Верста за верстой оставались позади. Наступила ночь, сделалось немного прохладнее. Вацлав давно бросил хвостатую драгунскую каску в какие-то кусты и шел, с удовольствием подставляя вспотевший лоб легчайшему ветерку. Ноги его гудели от усталости, глаза закрывались сами собой, но он упорно шагал вперед, не давая себе времени на отдых. Он все еще ухитрялся держать ровный, не слишком спорый, но и не медленный, размеренный солдатский шаг, каким движется обыкновенно на дальних переходах отборная гвардейская пехота. Звякавшие при каждом шаге шпоры мешали ему, он отцепил их и бросил на дорогу. После этого ему показалось, что идти стало легче, и он даже немного прибавил шагу.
Постепенно все его тревоги покинули его, вытесненные одной, самой главной заботой: продолжать идти. Вацлаву, не спавшему вторую ночь кряду и все эти дни почти не знавшему отдыха, приходилось сознательным усилием заставлять себя поочередно переставлять ноги. Он знал, что, если не настигнет улан на ночлеге, то за следующий день они уйдут много дальше – так далеко, что их будет уже не догнать. Что он станет делать, добравшись до лагеря Жюно в таком плачевном состоянии, Вацлав не представлял. Он знал лишь, что должен идти, и идти быстро.
Некоторое время рядом с ним, держась все время в лесу и потрескивая там сухими ветками, бежал какой-то зверь – не то волк, не то одичавшая собака. Вацлав закричал на зверя страшным, хриплым голосом, удивившим и напугавшим его самого, и зверь, еще немного похрустев хворостом, отстал.
Спустя три или четыре часа он все еще шел, хотя походка его утратила твердость и сделалась неверной и петляющей. Он периодически засыпал на ходу, просыпаясь только, когда спотыкался или сослепу забредал в кусты. В такие моменты Вацлав смутно осознавал все безумие своей затеи, но все-таки продолжал идти, хотя более всего на свете ему хотелось улечься прямо в дорожную пыль и уснуть.
Он очнулся в очередной раз, налетев грудью на что-то твердое и острое. “Сук”, – сквозь дремоту подумал Вацлав и открыл глаза, ожидая увидеть перед собой дерево.

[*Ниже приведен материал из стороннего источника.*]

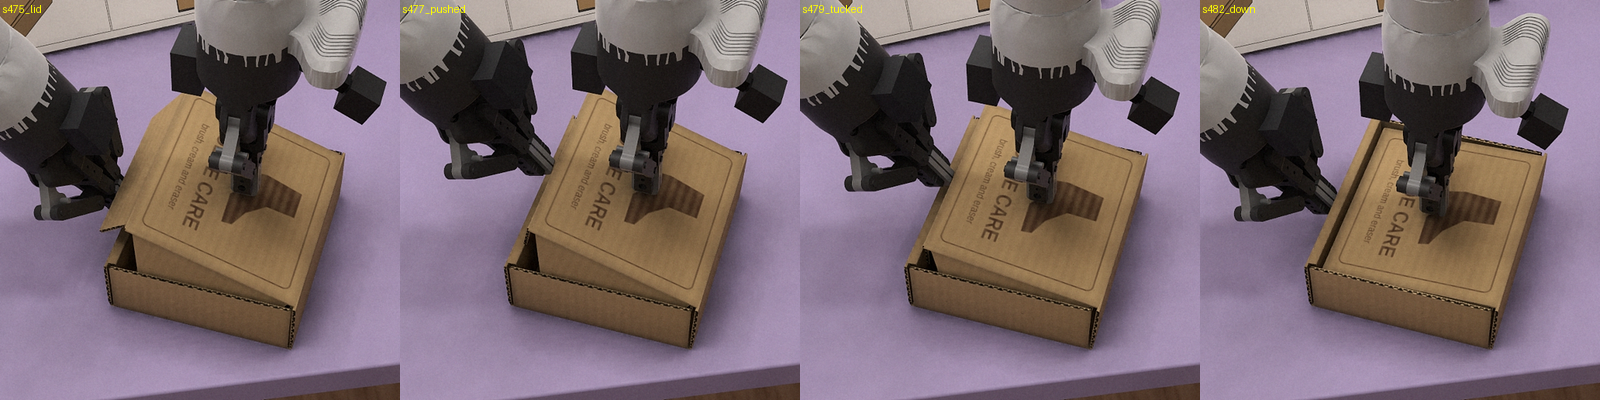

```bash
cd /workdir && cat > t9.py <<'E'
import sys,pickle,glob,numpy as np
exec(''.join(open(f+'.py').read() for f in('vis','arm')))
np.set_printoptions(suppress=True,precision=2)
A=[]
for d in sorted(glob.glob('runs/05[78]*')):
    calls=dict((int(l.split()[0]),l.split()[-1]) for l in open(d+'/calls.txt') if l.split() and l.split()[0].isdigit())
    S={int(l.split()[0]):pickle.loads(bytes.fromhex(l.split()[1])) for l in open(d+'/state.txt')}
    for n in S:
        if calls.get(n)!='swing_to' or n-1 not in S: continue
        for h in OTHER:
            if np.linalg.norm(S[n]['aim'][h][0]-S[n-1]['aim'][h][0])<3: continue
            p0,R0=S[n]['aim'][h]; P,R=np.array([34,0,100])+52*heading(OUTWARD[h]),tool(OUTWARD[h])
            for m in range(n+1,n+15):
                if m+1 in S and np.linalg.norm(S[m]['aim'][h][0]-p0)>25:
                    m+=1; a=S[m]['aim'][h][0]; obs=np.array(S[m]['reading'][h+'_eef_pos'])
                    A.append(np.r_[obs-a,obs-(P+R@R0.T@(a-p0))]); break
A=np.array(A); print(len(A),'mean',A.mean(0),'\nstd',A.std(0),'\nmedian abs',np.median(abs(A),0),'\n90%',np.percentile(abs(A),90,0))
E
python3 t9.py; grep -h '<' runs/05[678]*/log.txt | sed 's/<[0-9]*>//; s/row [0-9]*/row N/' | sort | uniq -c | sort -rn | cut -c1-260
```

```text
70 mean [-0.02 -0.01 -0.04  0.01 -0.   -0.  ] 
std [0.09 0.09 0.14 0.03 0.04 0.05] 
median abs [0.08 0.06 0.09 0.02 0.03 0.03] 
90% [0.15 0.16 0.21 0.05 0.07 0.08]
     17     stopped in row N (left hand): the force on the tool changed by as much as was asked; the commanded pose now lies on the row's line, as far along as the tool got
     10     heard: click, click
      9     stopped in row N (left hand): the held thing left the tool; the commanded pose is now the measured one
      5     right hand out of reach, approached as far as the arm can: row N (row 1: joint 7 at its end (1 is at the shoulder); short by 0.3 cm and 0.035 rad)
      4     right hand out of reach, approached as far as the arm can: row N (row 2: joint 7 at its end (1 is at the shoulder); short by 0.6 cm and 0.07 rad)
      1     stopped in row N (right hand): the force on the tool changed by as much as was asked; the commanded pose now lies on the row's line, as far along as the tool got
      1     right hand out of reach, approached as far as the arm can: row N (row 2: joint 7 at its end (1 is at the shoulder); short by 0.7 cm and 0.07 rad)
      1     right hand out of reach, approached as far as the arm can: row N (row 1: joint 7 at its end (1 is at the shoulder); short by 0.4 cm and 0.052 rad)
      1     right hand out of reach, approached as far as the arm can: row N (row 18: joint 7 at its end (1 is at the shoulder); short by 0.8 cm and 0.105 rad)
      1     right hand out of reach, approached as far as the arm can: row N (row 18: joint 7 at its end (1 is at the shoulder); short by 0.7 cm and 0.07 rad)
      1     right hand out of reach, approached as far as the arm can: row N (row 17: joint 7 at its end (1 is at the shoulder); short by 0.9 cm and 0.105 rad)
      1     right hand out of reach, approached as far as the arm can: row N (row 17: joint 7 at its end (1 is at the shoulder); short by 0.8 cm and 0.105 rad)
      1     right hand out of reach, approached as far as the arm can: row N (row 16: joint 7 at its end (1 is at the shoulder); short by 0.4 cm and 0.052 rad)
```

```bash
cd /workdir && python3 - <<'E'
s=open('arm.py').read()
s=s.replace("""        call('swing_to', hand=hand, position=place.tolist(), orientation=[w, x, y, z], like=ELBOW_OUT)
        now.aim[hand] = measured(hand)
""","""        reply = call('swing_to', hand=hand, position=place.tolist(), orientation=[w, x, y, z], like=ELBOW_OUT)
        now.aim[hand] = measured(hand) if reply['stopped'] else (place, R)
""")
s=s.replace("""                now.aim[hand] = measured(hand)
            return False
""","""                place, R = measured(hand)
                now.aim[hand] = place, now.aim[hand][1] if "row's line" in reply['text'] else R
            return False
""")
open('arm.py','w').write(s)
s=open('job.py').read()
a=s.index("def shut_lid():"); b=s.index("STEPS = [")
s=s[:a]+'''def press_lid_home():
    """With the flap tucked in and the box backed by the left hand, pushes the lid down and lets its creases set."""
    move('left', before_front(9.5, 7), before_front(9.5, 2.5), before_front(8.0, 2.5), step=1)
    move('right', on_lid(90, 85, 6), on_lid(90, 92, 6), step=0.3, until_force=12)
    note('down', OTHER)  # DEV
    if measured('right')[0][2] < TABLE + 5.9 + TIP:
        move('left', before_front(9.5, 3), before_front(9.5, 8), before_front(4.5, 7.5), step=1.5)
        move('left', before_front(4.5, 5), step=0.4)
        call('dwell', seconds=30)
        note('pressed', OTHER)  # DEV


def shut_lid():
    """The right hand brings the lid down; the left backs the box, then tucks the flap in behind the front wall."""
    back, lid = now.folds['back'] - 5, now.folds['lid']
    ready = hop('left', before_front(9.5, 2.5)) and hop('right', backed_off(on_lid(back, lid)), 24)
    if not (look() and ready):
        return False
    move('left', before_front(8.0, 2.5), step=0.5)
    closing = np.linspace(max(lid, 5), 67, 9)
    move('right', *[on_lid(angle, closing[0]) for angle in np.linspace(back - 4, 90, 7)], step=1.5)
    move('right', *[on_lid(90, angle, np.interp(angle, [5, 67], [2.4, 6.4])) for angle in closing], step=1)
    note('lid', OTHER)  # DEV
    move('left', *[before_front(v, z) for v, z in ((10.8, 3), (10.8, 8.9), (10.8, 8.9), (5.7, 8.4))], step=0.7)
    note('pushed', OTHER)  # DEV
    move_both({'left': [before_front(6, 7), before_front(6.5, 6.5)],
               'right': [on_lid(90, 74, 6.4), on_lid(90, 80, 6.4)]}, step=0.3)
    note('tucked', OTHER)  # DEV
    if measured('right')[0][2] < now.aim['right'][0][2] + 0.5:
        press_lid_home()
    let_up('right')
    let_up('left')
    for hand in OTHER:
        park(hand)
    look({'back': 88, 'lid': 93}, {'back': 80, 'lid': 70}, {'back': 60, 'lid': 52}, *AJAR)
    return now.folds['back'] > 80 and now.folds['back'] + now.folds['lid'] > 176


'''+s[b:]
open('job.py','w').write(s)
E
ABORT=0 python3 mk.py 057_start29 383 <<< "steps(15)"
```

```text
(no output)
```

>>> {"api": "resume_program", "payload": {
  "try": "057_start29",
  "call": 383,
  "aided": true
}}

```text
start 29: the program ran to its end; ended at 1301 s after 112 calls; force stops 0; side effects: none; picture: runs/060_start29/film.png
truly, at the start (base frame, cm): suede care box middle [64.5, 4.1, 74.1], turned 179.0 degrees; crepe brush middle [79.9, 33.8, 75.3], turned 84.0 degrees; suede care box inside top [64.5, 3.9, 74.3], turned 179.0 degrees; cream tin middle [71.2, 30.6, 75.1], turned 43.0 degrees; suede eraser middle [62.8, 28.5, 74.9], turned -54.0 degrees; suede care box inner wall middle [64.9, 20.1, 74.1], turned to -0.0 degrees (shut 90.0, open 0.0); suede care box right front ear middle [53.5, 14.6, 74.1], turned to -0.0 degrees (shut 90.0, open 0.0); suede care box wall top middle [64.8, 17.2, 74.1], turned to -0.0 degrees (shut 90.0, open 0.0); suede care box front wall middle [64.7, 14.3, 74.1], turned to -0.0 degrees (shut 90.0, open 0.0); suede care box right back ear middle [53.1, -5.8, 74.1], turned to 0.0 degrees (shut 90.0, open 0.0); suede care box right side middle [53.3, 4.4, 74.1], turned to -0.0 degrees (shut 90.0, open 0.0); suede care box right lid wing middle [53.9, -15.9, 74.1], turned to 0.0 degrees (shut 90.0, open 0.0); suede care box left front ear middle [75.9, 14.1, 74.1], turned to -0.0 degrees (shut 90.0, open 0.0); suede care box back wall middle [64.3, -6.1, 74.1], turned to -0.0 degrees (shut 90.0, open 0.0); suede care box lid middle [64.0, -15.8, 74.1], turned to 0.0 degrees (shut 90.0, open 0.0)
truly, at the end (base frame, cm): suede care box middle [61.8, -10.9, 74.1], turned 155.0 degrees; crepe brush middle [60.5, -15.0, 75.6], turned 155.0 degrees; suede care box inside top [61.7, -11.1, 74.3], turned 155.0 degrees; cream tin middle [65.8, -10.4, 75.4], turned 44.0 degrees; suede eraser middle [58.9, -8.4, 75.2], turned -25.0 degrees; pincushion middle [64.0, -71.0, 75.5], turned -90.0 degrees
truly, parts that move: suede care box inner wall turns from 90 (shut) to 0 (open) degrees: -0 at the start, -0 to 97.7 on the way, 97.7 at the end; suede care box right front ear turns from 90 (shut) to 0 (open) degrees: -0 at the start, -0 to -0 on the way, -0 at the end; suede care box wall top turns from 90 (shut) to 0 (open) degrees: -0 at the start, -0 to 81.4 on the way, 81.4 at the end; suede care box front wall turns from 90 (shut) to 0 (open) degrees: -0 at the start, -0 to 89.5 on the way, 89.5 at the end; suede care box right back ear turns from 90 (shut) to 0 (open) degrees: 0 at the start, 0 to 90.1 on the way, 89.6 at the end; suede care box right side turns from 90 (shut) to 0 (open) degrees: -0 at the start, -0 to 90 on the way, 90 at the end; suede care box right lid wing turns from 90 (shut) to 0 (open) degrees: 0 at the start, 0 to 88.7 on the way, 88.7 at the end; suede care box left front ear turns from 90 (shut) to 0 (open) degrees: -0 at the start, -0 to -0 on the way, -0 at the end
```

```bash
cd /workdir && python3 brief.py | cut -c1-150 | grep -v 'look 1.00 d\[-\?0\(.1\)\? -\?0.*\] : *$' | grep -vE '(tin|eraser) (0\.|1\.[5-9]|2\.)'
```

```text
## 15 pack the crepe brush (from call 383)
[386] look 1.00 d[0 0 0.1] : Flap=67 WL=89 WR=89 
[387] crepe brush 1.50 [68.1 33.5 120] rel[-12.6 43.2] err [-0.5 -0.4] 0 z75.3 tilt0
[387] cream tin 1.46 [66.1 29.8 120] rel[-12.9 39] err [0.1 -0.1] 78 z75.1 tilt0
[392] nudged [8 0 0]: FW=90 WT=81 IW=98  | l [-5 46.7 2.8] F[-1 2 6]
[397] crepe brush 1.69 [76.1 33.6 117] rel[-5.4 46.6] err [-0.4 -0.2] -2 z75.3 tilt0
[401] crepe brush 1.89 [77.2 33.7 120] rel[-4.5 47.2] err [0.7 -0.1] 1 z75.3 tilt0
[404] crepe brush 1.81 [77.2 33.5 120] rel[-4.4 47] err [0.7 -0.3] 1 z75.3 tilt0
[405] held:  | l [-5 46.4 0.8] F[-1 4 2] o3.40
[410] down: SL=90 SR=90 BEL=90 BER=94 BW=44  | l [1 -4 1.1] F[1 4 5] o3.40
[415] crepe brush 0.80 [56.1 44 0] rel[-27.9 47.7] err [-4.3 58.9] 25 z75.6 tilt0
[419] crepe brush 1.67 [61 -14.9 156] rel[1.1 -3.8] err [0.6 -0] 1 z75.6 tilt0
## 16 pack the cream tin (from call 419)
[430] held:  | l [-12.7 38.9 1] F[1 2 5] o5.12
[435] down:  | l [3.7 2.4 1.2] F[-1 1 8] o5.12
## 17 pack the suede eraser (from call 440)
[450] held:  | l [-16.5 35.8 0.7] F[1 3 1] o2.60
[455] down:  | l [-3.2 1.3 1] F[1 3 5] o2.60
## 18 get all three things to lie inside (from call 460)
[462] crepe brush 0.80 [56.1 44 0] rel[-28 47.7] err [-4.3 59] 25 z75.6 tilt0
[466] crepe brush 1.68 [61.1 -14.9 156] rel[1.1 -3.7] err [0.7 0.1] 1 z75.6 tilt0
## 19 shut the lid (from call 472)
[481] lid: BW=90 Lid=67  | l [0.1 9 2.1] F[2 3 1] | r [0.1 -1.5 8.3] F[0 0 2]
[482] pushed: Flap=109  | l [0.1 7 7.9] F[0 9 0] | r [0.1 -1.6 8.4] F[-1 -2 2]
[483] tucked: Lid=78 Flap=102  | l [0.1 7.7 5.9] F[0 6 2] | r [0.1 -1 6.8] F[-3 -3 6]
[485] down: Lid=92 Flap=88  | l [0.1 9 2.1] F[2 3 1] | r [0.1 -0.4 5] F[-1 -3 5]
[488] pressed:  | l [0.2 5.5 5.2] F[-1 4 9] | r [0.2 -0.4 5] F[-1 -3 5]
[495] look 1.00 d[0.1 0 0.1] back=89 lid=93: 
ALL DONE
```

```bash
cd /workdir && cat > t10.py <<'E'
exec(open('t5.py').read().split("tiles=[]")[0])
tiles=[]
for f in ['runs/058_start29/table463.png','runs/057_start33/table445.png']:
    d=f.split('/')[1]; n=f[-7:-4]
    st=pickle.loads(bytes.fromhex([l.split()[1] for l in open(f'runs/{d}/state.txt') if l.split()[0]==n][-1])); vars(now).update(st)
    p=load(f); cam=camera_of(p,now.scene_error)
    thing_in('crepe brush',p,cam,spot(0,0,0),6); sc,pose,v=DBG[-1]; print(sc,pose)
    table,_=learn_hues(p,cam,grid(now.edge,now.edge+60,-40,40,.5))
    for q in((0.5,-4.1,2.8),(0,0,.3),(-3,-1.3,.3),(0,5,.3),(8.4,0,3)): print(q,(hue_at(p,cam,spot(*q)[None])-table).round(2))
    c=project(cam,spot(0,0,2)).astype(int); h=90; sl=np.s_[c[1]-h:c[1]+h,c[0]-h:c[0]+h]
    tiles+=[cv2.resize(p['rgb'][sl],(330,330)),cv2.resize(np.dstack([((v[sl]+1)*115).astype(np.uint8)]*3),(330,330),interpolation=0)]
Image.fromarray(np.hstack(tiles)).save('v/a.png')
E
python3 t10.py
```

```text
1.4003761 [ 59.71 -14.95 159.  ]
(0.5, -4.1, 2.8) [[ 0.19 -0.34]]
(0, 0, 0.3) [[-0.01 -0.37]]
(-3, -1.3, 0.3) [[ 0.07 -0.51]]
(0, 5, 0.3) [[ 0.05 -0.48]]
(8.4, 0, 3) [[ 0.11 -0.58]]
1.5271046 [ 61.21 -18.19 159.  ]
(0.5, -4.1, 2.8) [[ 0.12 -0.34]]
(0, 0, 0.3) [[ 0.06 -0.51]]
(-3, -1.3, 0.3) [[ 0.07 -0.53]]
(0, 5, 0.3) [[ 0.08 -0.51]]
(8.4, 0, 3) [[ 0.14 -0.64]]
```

Вместо дерева перед ним возвышалась какая-то громоздкая темная масса, в которой Вацлав, проморгавшись, узнал лошадь с всадником. Всадник молча сидел в седле, упираясь в грудь Вацлава острием длинной кавалерийской пики. В темноте было тяжело разобрать, во что он одет и к какой из двух воюющих армий принадлежит.
Лошадь под конником всхрапнула и нетерпеливо перебрала ногами.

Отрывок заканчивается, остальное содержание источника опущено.